From NPR News, this is ALL THINGS CONSIDERED. I'm Debbie Elliott.

Nearly two weeks after Hurricane Katrina struck the Gulf Coast, the nation has no clear idea of the death toll from the disaster. At one point, New Orleans Mayor Ray Nagin warned that as many as 10,000 people may have died in that city alone. Today the director of Homeland Security for New Orleans says initial sweeps of homes have turned up fewer casualties than expected. We'll devote much of our broadcast this evening to the aftermath of Katrina, and we'll look at emergency preparedness in another city. But we begin with the grimmest aspect of this story: the retrieval of the dead. We have NPR's Martin Kaste on the line from New Orleans.

Hello, Martin.

MARTIN KASTE reporting:

Hello.

ELLIOTT: Tell us what's happening now with the search for the dead.

KASTE: Well, as you said, they're beginning a more systematic search for the human remains that are now appearing, as the waters recede, especially in eastern New Orleans, in places like St. Bernard's Parish. These are the areas that were under the deepest water. Now as that water goes back, they're starting to go to some of those homes in a gridlike fashion to check to see if there are remains there. When they do, they locate them but they leave that to federal teams to actually dispose of those remains.

The first bodies that have been removed in the last day or so, though, have been the most notorious--maybe `publicized' would be the word--the bodies that were visible for days on end here in downtown New Orleans, areas that had never been flooded. Those have now been removed and with quite a bit of hubbub with 15-car caravans, including ambulances from out of state, which then removed those remains.
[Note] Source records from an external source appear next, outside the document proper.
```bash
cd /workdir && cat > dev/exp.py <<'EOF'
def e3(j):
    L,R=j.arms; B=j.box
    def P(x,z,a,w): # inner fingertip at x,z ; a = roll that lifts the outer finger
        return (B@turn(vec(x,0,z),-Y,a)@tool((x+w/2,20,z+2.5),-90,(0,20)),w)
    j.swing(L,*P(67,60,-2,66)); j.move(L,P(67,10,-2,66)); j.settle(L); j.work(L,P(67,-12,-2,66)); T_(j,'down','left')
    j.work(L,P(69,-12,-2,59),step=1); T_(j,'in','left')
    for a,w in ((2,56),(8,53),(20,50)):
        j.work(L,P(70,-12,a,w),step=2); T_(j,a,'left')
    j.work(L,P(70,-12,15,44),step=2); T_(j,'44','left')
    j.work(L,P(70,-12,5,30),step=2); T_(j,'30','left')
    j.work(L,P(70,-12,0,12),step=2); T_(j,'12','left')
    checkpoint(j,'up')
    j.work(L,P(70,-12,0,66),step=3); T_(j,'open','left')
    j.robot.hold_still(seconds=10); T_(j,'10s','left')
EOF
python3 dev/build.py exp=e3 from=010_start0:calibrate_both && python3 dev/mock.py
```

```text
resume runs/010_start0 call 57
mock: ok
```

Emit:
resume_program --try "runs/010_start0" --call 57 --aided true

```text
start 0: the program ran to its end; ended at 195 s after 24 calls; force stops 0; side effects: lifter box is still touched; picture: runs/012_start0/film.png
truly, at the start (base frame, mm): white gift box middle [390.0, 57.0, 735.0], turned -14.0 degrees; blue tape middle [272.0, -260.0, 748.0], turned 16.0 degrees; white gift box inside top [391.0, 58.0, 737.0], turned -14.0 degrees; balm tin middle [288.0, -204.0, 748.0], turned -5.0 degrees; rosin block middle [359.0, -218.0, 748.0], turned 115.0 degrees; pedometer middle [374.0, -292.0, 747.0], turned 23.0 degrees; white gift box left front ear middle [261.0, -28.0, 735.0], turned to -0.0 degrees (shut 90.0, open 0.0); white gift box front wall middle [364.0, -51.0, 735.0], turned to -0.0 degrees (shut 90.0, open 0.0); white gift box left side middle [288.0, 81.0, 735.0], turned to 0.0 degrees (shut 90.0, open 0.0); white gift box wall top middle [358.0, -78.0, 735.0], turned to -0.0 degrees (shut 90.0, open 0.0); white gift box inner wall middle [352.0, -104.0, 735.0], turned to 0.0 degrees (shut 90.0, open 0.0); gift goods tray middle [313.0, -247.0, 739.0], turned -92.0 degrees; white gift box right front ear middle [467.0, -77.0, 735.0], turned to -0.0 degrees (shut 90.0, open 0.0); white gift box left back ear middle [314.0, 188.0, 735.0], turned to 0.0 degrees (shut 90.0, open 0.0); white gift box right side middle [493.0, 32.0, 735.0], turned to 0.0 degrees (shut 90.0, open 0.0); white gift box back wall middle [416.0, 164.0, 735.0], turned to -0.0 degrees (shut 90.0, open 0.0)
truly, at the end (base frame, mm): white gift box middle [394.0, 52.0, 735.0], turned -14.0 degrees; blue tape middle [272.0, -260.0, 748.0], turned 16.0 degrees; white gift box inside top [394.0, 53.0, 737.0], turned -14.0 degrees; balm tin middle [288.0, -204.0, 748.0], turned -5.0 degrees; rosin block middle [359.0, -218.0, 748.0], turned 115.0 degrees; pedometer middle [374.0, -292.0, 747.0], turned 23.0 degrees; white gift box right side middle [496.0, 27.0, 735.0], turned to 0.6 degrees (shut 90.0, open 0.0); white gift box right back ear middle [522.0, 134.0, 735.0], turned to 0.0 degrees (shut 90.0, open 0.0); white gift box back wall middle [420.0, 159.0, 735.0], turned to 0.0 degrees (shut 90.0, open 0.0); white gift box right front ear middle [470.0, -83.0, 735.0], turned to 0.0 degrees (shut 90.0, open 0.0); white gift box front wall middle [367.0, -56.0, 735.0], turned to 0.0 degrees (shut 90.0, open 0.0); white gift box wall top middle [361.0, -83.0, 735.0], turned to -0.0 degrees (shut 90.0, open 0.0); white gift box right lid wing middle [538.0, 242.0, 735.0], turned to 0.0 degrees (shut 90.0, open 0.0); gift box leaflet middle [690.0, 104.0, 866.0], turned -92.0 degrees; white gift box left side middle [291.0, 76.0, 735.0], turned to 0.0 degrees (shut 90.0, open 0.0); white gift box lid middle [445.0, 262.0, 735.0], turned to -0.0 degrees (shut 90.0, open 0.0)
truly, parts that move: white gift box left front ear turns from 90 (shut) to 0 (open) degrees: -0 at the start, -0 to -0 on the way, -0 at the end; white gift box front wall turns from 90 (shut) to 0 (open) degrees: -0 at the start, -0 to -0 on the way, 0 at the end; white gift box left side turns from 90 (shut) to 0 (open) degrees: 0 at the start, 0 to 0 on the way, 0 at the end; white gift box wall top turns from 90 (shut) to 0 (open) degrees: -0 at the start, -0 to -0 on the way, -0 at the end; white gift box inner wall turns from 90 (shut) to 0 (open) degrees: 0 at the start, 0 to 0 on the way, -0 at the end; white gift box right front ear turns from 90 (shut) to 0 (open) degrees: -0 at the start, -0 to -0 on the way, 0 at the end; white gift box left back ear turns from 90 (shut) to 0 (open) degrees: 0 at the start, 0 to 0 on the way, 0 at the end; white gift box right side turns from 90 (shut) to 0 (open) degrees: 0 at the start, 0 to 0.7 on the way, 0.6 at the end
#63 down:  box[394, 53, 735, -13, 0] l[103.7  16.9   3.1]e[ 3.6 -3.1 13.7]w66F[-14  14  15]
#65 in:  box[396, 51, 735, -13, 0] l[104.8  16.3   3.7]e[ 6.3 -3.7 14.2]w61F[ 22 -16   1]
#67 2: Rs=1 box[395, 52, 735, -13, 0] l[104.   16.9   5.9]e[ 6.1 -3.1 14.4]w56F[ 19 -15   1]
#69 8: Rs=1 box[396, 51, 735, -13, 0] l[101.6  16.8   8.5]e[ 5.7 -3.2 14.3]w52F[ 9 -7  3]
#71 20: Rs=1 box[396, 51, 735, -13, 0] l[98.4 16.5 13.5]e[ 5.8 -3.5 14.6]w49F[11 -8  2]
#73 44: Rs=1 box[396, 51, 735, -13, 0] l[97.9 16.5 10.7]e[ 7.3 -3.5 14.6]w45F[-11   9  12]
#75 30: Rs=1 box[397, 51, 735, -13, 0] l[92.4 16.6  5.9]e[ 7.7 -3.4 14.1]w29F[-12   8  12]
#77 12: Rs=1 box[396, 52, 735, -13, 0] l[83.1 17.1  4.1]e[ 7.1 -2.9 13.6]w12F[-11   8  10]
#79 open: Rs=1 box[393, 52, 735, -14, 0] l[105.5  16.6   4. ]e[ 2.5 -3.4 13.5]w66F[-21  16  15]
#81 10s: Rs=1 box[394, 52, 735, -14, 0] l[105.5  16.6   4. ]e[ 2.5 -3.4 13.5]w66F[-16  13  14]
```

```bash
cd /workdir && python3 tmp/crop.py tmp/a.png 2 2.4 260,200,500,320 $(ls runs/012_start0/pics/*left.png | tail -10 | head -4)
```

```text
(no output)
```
Those are transferred to refrigerated trucks from FEMA, and those are moved out to morgue sites outside the city.

ELLIOTT: Is there a sense of why it takes so many vehicles to do that job?

KASTE: They don't talk to us very much about this process. They have a firm policy of no reporters near the actual disposal of the remains, even though the remains themselves before the arrival of these teams have been too accessible. They don't tell us why, but the visibility of the disposal of these particularly well-known remains is hard to miss.

ELLIOTT: What about the clean-up? What is the city looking like now?

KASTE: Tiny parts of the city that weren't flooded, especially downtown here on Canal Street, which is where the media are camped out, where the headquarters for most of the law enforcement, for New Orleans Police Department, for other agencies is, this area has started to get cleared of the larger debris, the fallen trees; some of the garbage is being picked up. It's looking much better. But this is a very small part of town, and this was not flooded. Cleanup of actual flood damage is a ways away.

ELLIOTT: We keep hearing about people who don't want to leave New Orleans despite the fact that city officials have said everybody must go. Are there still people there holding out?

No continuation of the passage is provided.